Convention Center Completion Pushed Back to October

City Center

Susan Askew
Susan Askew

Convention Center Completion Pushed Back to October:

But shows will go on

The completion of the Miami Beach Convention Center has been pushed back until October though according to the City’s Project Manager Maria Hernandez, the shows will go on. The building had been expected to be completed this month but challenges of the very large and complex project mean it will take another two months to put the finishing touches on.  
During two and a half years of construction, the Convention Center has continued to host shows at various points, an unusual situation for any construction project let alone one this large. (The building contains 1,450,000 sq. ft.) The desire to keep business in Miami Beach – and, indeed recognizing the importance of Art Basel – prompted the former City Commission to seek a blended construction and show schedule, something “that has really dictated the whole execution of the project,” Hernandez told us.
In fact, the building has hosted 39 shows during that time, most of which utilized two halls, allowing work to continue in the other half of the building. But the two Art Basel events required the full use of the premises, meaning all construction had to stop and all areas adapted to host a world class art event in the middle of a construction zone all the while ensuring the safety of convention goers and event visitors.  
“The last ten percent is the hardest,” Hernandes said, “for a lot of reasons, but mostly because we have a lot of finishes now and the finishes are what everybody sees.” From the metal ceilings in the West Concourse that are being installed with “white gloves” to the high tech, state of the art audio visual systems, specialty lighting, and security systems, a lot of care is needed and that takes time, she said. “The last ten percent is what takes the longest because if you rush too much then you damage the work so that’s the dilemma we’re in.”
City Manager Jimmy Morales sent a Letter to Commission this past week notifying them of the delay citing “unforeseen delays to the Level 4 rooftop ballroom (Sunset Vista Ballroom) as well as the level 4 pre-function space.” He noted the Construction Manager (CM), Clark, has given the City a new date of October 16th for “substantial completion.”
Hernandez described the Sunset Vista ballroom as the “VIP ballroom that’s on the roof, like a little jewelry box on top of the building. It has things that aren’t in any other room of the building” and requires a lot of fine finish work. 
“The first event to occupy the entire building since before construction commenced in December 2015 will be the [American Health Management Systems Association] AHIMA Convention scheduled for September 23-26,” Morales wrote. “This event will be followed by four additional full building events including Art Basel (December 5-9) and some smaller single hall events occurring concurrently with the four-hall events.”
“The CM presented a Schedule Recovery Plan to the City, confirming which areas would be ready for occupancy by the AHIMA event, and to show event planners the proposed condition of each of the spaces in order to plan any mitigation efforts with temporary measures,” according to Morales. “Clark has assured the City that the AHIMA show will open on September 23rd as planned.”

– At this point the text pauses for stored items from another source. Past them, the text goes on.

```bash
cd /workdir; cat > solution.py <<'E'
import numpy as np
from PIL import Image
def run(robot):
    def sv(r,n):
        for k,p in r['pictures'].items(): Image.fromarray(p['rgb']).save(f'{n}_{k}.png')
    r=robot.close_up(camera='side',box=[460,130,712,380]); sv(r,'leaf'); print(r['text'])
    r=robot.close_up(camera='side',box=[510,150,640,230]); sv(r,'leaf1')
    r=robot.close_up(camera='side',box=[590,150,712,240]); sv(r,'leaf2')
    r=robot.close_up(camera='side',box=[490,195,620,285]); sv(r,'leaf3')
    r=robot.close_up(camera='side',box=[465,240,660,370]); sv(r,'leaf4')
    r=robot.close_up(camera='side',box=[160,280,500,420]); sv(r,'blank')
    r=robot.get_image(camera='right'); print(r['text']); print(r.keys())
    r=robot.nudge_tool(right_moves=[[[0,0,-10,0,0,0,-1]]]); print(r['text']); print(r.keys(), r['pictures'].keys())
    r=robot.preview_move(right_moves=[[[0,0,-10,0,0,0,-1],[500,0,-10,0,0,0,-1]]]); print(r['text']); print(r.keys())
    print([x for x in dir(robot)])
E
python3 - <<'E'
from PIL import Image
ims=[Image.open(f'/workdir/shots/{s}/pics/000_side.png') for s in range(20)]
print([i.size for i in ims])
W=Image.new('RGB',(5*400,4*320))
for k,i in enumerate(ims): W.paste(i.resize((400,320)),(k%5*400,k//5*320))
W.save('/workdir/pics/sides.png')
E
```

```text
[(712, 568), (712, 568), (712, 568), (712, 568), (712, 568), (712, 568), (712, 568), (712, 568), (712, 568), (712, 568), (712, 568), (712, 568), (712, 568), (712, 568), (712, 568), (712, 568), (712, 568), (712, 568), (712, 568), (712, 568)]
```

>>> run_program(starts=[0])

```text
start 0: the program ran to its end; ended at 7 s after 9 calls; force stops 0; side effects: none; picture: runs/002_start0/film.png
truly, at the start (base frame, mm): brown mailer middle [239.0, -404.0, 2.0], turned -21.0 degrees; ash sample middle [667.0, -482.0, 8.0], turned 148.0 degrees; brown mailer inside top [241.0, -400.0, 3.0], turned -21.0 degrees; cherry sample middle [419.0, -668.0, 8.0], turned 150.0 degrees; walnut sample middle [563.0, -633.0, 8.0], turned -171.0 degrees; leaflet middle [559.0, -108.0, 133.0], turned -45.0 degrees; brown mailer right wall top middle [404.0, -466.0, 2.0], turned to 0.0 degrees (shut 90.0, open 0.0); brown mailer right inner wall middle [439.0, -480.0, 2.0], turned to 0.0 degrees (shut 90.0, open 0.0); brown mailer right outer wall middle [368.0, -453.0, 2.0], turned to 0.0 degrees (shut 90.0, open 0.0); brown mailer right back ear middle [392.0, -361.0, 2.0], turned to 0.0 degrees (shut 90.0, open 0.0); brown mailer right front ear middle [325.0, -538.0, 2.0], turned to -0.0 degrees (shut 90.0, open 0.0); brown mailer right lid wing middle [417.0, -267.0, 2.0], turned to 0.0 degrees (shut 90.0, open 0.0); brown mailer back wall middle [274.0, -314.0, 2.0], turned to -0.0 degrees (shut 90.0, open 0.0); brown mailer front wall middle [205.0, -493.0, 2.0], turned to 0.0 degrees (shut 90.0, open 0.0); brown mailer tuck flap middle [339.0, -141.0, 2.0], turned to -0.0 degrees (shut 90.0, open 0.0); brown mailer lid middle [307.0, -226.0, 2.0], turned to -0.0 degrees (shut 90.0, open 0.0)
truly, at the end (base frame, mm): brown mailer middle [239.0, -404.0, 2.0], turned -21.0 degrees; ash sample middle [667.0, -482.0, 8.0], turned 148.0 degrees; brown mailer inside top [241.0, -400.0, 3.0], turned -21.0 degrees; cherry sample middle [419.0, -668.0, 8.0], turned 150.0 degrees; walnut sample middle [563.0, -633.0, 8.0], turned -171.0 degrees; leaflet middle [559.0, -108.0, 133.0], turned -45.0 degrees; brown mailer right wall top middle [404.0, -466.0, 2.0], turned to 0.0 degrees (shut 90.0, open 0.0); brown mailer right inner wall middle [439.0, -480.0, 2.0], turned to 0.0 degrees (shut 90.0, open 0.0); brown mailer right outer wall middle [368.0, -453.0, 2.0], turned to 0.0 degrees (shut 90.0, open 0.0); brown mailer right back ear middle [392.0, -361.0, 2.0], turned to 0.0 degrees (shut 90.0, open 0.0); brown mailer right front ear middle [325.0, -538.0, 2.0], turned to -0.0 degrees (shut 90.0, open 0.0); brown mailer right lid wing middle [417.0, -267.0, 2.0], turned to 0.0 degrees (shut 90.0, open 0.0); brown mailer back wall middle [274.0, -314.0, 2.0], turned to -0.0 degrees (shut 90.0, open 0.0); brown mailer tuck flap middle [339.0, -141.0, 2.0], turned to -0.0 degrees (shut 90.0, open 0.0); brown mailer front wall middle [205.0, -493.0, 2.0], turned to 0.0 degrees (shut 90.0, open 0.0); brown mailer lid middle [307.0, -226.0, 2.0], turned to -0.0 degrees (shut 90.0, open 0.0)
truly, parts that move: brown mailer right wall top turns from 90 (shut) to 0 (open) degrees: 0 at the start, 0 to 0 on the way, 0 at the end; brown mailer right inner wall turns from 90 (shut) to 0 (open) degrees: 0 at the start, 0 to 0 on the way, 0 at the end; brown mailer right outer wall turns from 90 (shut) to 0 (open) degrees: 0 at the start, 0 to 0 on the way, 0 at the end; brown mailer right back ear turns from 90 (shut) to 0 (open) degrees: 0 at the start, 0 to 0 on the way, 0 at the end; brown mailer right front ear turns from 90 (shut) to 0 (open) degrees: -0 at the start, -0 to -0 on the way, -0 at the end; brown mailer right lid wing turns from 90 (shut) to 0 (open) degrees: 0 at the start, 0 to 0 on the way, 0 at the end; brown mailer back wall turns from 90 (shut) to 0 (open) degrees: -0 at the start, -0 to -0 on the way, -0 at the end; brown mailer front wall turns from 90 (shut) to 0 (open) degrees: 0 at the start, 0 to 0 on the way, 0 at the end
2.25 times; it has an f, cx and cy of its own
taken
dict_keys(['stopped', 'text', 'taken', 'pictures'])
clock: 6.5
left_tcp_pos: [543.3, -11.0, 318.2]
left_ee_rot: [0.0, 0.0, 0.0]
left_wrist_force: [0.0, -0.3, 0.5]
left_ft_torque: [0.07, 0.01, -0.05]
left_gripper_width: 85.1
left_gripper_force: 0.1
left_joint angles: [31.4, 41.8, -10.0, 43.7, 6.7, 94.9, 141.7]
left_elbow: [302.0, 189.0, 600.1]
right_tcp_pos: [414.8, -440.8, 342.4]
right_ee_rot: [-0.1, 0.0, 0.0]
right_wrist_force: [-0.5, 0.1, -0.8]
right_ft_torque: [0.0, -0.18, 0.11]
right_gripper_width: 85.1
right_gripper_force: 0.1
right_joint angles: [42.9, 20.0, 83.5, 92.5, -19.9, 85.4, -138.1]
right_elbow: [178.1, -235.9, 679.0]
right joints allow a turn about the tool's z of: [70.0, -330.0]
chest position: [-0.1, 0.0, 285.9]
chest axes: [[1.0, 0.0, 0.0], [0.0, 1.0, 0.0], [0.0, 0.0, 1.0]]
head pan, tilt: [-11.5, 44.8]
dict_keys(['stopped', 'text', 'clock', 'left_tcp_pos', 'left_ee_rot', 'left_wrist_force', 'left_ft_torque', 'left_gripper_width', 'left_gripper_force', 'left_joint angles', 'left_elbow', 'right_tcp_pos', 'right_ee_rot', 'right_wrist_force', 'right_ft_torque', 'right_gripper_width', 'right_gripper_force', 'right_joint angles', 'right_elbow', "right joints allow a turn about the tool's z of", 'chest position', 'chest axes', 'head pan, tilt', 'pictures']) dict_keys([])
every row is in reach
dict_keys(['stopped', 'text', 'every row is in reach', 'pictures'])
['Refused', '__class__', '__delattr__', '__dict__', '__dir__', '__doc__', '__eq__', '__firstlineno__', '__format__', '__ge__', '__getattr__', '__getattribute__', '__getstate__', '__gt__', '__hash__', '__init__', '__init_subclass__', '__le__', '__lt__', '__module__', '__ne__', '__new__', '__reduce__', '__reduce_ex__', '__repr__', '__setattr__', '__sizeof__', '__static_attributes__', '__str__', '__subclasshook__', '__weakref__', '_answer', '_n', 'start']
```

Hernandez said “Most of the spaces that [AHIMA] want[s] totally finished” will be available. “There may be some that we can’t finish them to the point they’re perfect” but they will be ready.
“We have a lot of shows coming and the contractor’s trying to get as much done as possible so that they have as little to execute during those shows as possible,” she told us. “Right now, the contractor has the building totally taken over… [but then the] shows take over and the contractor has to work in between shows. That’s how it’s going to get executed until the end. Clark has promised October 16. This is the time that they’ve said they need.”
Meanwhile, she said, Convention Center manager, Spectra “is really good at accommodating the shows. They’ve done it for Art Basel and other ones.” When floors are without carpet, they add temporary carpet and “make the room really nice [so] the meeting can happen. It’s not going to be perfect but it’s going to be totally functional,” Hernandez said. “We’re all excited about AHIMA.”
Morales noted in his letter, “The City continues to hold $21 million in retainage from amounts owed to the CM to assure that it can secure the correction of any defective or non-conforming work or to protect against any pending or imminent claims on the Project. The City is also entitled under the Construction Manager at Risk (CMAR) contract to liquidated damages for any delays, as well as consequential damages for any expenses incurred by the City thereby. The City is in active discussions with the CM to resolve any issues and achieve completion of the project.”